【衆院予算委】階幹事長「エネルギー価格高騰対策を来年度予算に盛り込むべきだ」組み替え動議を提出へ

 衆院予算委員会の集中審議(内外の諸課題について)が3月12日に開かれ、中道改革連合の階猛幹事長は⑴令和8年度予算の審議日程と国会運営について⑵エネルギー価格高騰対策に関する予算組み替え案⑶復興特別所得税の防衛財源への流用と復興財源の確保⑷防災庁設置法案における将来の災害財源の担保⑸「責任ある積極財政」と財政規律確保の政策⑹円安の現状と今後の金融政策—-等について質問しました。

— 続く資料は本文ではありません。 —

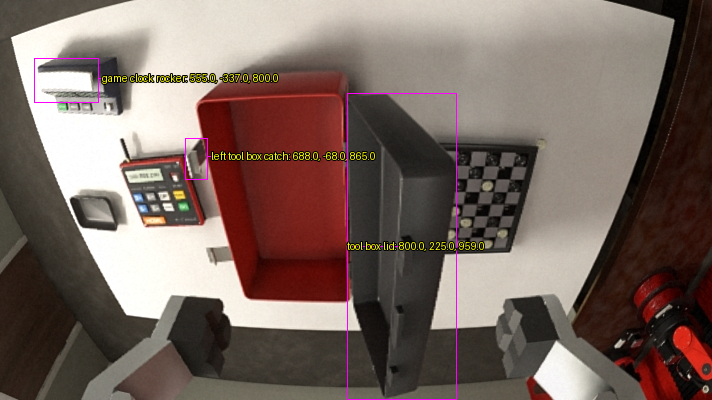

 まず、政府が来年度予算の3月中の成立にこだわるあまり、審議時間が大幅に短縮されている点を問題視。「憲法83条が定める財政民主主義の観点から、質量ともに充実した予算審議は不可欠である」と指摘しました。その上で、審議を犠牲にしてまで年度内成立にこだわる必要はないのではないかと述べました。

 次に中東情勢の緊迫化などを背景としたエネルギー価格の高騰への対応について、「ガソリン・電気・ガス料金、農業や漁業の燃料費、肥料や飼料の価格を引き下げるため、追加の対策を来年度予算に盛り込むべきだ」と提案しました。これに対して政府は、現在の燃料価格対策基金の残高約2800億円を活用し、ガソリン価格を全国平均で1リットル170円程度に抑える措置を開始すると説明しました。高市総理は「当面は基金で対応可能」としつつ、中東情勢や原油価格の動向を注視し、必要に応じて予備費などで対応する考えを示しました。

 復興特別所得税の扱いで、政府は復興税の税率を引き下げた上で課税期間を10年延長し、浮いた分を防衛財源に充てる方針について階幹事長は「復興のための税を防衛費に流用するのは問題であり、将来の巨大災害の際に新たな財源確保が困難になる」と指摘し、防災庁の設置に関連して、大規模災害に備えた財源確保の仕組みを制度として盛り込むべきではないかと提案しました。

 最後に、政府の基金が過大に積み上がっている問題について、大規模な基金だけでも約10兆円に上ると指摘し、「低金利運用のまま資金を寝かせることで、年間で数千億円規模の機会損失が生じている可能性がある」と述べ、基金の削減目標と期限を明確に示すよう求めました。